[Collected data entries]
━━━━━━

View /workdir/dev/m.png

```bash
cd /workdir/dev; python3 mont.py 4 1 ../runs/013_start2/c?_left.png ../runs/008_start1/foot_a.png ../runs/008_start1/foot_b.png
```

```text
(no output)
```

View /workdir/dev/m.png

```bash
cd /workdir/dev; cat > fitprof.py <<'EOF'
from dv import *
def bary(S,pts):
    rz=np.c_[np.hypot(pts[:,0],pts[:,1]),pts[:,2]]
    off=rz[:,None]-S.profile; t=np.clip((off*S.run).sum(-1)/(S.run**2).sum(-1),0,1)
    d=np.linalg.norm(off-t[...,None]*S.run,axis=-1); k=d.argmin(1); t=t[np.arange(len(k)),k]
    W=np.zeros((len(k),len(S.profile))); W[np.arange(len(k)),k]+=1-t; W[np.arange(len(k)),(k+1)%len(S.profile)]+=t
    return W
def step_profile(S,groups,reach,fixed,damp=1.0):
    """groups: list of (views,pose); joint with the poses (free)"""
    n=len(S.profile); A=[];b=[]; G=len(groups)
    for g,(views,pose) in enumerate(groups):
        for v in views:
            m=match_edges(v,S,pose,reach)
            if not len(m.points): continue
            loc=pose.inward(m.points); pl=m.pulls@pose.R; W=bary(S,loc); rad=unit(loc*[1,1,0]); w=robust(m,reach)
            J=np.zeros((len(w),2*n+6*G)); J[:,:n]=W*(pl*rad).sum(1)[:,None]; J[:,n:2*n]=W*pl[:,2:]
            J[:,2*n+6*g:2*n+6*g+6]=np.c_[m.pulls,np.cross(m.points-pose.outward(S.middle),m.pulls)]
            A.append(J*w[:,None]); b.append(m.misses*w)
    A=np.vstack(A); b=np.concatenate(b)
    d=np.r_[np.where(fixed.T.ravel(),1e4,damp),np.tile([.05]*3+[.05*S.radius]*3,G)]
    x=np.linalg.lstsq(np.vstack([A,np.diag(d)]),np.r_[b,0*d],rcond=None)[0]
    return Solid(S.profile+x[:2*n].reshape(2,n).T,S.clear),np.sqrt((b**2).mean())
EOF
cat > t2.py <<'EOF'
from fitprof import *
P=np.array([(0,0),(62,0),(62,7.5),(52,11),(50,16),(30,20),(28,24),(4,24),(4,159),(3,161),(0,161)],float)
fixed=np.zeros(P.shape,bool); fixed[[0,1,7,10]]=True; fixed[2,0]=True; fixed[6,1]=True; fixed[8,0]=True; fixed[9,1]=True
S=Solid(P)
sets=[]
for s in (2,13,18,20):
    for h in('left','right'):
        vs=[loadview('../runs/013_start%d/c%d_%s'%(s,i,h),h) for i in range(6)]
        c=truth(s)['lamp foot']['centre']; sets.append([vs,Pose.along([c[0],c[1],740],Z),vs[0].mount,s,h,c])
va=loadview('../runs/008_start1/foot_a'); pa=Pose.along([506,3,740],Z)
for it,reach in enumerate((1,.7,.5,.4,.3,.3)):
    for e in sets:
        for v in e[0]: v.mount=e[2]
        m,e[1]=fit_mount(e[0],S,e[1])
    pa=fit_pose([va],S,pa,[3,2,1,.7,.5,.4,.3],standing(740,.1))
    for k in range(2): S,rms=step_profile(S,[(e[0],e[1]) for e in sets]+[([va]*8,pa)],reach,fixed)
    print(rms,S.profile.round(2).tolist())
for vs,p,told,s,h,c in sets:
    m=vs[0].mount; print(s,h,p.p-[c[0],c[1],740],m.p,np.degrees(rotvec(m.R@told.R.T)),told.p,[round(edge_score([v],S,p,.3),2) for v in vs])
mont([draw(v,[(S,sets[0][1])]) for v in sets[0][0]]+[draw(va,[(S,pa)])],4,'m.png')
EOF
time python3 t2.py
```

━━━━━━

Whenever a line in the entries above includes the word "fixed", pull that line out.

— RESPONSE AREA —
def step_profile(S,groups,reach,fixed,damp=1.0):
    d=np.r_[np.where(fixed.T.ravel(),1e4,damp),np.tile([.05]*3+[.05*S.radius]*3,G)]
fixed=np.zeros(P.shape,bool); fixed[[0,1,7,10]]=True; fixed[2,0]=True; fixed[6,1]=True; fixed[8,0]=True; fixed[9,1]=True
    for k in range(2): S,rms=step_profile(S,[(e[0],e[1]) for e in sets]+[([va]*8,pa)],reach,fixed)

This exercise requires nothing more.